日本大百科全書(ニッポニカ)「エルベ川」の解説
エルベ川
えるべがわ
Elbe
チェコからドイツを経て、北海へ流れ込む川。チェコ語ではラベLabe川。流長1170キロメートル、うち947キロメートルが舟運可能。流域面積は約14万8000平方キロメートル、うち3分の1がチェコ、3分の2がドイツに属する。チェコとポーランドとの国境をなすスデティ(ドイツ語名ズデーテン)山脈の南斜面に源を発し、ボヘミア盆地の水を集め、エルツ山脈東方のエルプ砂岩山地を貫いてドイツに入り、北西へ流れ、ハンブルクを経てクックスハーフェンで北海に注ぐ。河口部は幅の広い三角江をなす。おもな支流は、チェコではブルタバ(ドイツ語名モルダウ)川、オフジェ川、ドイツではムルデ川、ザーレ川、ハーフェル川。本流に沿う主要都市はドレスデン、マクデブルク、ハンブルクなど。
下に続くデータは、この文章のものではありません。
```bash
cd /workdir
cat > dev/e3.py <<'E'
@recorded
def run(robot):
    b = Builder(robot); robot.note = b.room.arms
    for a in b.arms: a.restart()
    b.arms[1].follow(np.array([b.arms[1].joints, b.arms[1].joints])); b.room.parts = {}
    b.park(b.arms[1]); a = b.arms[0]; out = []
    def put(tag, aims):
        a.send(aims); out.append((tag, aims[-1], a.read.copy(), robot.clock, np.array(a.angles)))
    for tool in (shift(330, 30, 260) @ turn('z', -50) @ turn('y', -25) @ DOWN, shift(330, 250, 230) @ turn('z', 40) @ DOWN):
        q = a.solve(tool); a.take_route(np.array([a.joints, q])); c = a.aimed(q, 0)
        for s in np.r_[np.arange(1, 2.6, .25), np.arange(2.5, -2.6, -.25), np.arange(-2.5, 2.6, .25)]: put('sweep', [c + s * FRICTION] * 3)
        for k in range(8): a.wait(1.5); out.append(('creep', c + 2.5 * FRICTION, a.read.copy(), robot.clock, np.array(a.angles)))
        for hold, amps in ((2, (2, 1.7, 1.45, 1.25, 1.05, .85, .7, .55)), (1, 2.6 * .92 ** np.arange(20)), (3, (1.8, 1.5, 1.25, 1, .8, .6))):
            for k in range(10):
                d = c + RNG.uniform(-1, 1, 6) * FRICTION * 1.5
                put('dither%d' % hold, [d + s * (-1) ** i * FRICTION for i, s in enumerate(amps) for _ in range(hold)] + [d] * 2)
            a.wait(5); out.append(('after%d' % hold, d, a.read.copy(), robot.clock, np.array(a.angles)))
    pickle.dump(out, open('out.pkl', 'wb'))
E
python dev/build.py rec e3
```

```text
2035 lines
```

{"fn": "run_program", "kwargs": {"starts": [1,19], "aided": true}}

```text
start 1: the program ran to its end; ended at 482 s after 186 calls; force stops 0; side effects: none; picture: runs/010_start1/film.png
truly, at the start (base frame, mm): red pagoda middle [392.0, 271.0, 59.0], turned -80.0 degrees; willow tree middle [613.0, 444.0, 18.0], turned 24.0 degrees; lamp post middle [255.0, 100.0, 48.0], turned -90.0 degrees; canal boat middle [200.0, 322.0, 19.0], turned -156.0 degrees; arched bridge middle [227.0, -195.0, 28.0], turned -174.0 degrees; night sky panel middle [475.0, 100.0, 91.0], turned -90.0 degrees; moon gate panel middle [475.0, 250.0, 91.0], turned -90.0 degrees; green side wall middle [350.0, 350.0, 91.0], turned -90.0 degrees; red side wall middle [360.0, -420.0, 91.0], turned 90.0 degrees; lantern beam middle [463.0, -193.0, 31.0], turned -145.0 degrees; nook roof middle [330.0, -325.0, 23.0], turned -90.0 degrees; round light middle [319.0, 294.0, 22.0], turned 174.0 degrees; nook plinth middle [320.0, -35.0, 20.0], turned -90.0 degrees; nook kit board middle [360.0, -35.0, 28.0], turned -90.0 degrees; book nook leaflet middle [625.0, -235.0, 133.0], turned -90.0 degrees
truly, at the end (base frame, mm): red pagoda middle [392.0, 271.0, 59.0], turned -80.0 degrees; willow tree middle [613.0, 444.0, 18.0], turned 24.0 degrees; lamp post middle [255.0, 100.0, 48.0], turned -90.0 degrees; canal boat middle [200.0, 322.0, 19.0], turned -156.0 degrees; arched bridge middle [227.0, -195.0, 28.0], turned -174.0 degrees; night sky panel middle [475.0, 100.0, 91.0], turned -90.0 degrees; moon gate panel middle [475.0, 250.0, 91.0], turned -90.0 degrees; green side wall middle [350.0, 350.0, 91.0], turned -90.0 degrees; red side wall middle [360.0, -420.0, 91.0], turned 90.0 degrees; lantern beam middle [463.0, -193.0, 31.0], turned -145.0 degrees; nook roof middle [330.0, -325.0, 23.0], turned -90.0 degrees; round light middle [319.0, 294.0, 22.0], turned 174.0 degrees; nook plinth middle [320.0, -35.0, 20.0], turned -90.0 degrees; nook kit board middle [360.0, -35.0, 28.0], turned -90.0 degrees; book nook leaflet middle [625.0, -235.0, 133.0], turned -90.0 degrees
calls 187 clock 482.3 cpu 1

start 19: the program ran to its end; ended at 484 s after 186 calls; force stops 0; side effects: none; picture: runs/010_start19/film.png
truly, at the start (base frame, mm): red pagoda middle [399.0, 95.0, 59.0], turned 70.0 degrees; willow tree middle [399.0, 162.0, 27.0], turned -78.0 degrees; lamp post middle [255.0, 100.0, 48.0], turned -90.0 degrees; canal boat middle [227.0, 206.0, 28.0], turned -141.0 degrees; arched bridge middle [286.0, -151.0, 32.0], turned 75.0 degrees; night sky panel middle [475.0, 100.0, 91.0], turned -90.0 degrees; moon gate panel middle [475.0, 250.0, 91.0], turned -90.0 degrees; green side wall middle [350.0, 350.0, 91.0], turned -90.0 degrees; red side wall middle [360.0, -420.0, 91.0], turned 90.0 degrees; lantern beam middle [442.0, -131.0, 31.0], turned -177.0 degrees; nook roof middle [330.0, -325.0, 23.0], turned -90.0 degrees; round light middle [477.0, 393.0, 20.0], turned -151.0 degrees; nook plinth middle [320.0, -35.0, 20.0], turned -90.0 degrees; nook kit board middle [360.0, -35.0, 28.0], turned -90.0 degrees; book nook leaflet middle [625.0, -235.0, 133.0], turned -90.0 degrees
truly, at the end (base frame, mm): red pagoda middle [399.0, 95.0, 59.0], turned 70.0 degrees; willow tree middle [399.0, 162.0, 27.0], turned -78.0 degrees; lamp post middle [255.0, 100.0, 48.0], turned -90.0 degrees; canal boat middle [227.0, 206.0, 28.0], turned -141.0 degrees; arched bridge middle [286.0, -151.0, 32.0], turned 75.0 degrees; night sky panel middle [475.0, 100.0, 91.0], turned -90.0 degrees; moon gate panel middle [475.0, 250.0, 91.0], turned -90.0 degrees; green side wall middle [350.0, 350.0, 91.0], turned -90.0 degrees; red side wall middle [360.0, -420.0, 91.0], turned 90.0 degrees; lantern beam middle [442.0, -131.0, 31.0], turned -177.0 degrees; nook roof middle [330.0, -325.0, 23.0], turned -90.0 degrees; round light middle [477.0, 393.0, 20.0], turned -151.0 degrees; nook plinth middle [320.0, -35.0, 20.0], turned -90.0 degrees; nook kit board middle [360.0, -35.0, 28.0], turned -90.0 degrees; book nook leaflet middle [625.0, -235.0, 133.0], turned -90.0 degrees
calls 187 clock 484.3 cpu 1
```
チェコのコリーンから下流は船が通じ、ドイツでは運河により西方のウェーザー川、ライン川、東方のオーデル川と結ばれ、エルベ・トラーフェ運河(エルベ・リューベック運河)でバルト海とも結ばれている。したがって内陸交通路として重要な役割を果たしてきた。ハンブルクから下流は大洋航行船が上下し、河口のクックスハーフェン港はハンブルクの外港である。
[浮田典良]
歴史
カール大帝のザクセン征服により、カロリング帝国の東方国境はエルベ川と支流ザーレ川の線まで拡大され、以後10、11世紀を通じて、だいたいにおいてエルベ川がゲルマン人とスラブ人の居住地域の境界をなした。ザクセン朝、初期ザリエル朝の諸帝は、国境東方のウェンド人のキリスト教化と、その地域へのドイツの支配権の拡大を意図し、968年エルベ中流のマクデブルクに大司教座を置き、積極的な布教活動を展開した。またそれとともに、オットー1世はエルベ・ザーレ川とオーデル川に挟まれた地域に二つのマルク(辺境領)を設定し、ウェンド人からの貢租の徴収にあたらせた。これに抵抗してウェンド人は968年、1018年、1066年の三度にわたって反乱を起こし、エルベ以東のドイツの支配は崩壊した。1147年ハインリヒ獅子(しし)公の指導下に行われた対ウェンド人十字軍がウェンド人征服に成功した結果、エルベ川を越えてドイツ人の植民が本格的に開始された。植民活動の拠点となったのは都市の建設である。エルベ流域の主要都市には、河口付近のハンブルクや前述のマクデブルク、さらにドレスデンなどがあげられる。ハンブルクはリューベックと並んでハンザ同盟の指導的役割を果たし、マクデブルクも同盟の有力メンバーであった。ドレスデンはザクセン選帝公国の首府となり、18世紀前半のアウグスト2世のもとでヨーロッパ・バロック文化の一中心となったが、第二次世界大戦中、空襲により徹底的に破壊された。大戦末期、西から進んだアメリカ軍と、東から進んだソビエト軍とはエルベ中流のトルガウ付近で連係に成功し、互いに平和を誓い合った。これが「エルベの誓い」である。